Thursday, February 10, 2011

Big Finish (Grande Fin): How I Wrote Certain Of My Books (Raymond Roussel)

   





The automobile roulotte:  Raymond Roussel's one-of-a-kind, custom-built limousine, admired by Mussolini and the Pope.


In bringing this essay to a close I must refer again to the painful sensation I have always experienced on seeing my works run up against an almost totally hostile incomprehension.

        (It took no less than twenty-two years for the first edition of Impressions d'Afrique to become out-of-print.)

        The only kind of success I have ever really experienced derived from singing to my own piano accompaniment and above all my numerous impersonations of actors and ordinary folk.*  But there at least my success was enormous and complete.

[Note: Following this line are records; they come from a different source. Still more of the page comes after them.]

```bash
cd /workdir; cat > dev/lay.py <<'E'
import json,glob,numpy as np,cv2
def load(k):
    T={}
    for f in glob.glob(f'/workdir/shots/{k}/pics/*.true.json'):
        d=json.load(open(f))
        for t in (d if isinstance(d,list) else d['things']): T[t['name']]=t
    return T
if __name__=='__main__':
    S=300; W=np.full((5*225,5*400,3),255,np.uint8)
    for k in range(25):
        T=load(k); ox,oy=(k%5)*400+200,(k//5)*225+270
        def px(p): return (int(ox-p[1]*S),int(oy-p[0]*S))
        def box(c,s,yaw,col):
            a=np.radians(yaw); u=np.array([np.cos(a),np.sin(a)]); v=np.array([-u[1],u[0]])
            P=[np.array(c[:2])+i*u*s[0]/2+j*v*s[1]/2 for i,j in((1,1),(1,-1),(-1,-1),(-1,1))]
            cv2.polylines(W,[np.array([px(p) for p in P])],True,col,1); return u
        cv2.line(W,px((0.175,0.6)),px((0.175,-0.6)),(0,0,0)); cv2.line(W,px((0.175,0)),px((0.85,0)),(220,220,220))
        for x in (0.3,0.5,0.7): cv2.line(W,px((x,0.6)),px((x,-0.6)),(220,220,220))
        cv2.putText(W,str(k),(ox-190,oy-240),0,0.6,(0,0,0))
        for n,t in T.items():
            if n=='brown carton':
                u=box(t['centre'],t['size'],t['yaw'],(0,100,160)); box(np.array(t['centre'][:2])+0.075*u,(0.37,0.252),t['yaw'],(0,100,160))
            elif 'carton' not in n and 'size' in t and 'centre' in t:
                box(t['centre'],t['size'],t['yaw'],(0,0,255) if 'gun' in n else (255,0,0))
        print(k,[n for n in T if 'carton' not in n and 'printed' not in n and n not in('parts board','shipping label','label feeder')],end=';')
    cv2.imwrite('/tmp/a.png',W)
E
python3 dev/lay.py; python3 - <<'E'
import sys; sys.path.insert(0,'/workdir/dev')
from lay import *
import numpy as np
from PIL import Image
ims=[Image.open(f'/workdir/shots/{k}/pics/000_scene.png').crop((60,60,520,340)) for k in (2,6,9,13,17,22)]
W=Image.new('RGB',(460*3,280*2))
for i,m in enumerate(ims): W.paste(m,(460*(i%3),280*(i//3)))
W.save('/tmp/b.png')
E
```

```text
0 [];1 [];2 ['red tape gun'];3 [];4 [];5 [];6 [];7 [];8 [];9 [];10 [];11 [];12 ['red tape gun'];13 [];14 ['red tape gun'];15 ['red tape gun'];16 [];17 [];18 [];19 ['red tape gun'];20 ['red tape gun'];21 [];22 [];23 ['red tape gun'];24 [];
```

        And so I seek solace, for want of something better, in the hope that I may perhaps gain a little posthumous recognition for my books.**




Raymond Roussel


 
[En terminant cet ouvrage je reviens sur le sentiment douloureux que j’éprouvai toujours en voyant mes œuvres se heurter à une incompréhension hostile presque générale.

        (Il ne fallut pas moins de vingt-deux ans pour épuiser la première édition d’Impressions d’Afrique.)

        Je ne connus vraiment la sensation du succès que lorsque je chantais on m’accompagnant au piano et surtout par de nombreuses imitations que je faisais d’acteurs ou de personnes quelconques. Mais là, du moins, le succès était énorme et unanime.

        Et je me réfugie, faute de mieux, dans l’espoir que j’aurai peut-être un peu d’épanouissement posthume à l’endroit de mes livres.]

Translator's Notes (Trevor Winkfield):

*  Blessed with an incredible memory (he could recite the entire 459 pages of Locus Solus word for word, which leads one to suspect that the numerous memory lapses he displays in How I Wrote Certain of My Books are in fact intentional), Roussel claimed to have spent seven years perfecting each impersonation, frequenting theaters night after night, not so much to watch the performances as to study the facial expressions, voice intonations and gestures of individual actors.  His nephew Michael Ney recalls: ". . . He mimicked Max Dearly, Fugere (of the Opera-Comique) . . . his own friends . . .and another actor called Morton . . .it was really uncanny the way he'd got them off to a 'T'!"

**  Roussel, although he always remained convinced of the "immeasurable artistic value" of his work, seems towards the end of his life to have realized that he would never be the popular, universally acknowledged "great writer" he had earlier fervently hoped he would be, and that any fame due him would be posthumous.  Confirmation of this disillusionment can be found in Jean Cocteau's Opium (1931): " . . .In a post-script to a recent letter he sent me he quoted this passage from (my play) The Wedding On The Eiffel Tower:

First gramophone:        But this telegraph is dead.

Second gramophone:     It's just because it's dead that everyone
                                    understands it.





Manuscript page from Locus Solus





"According to Charlotte Dufrene, he worked an average of three hours every morning, often with the curtains drawn, by electric light, starting and finishing at the same time, just like a clerk at his office.  At the end of these statutory three hours, however, he had often produced only a name or a single word".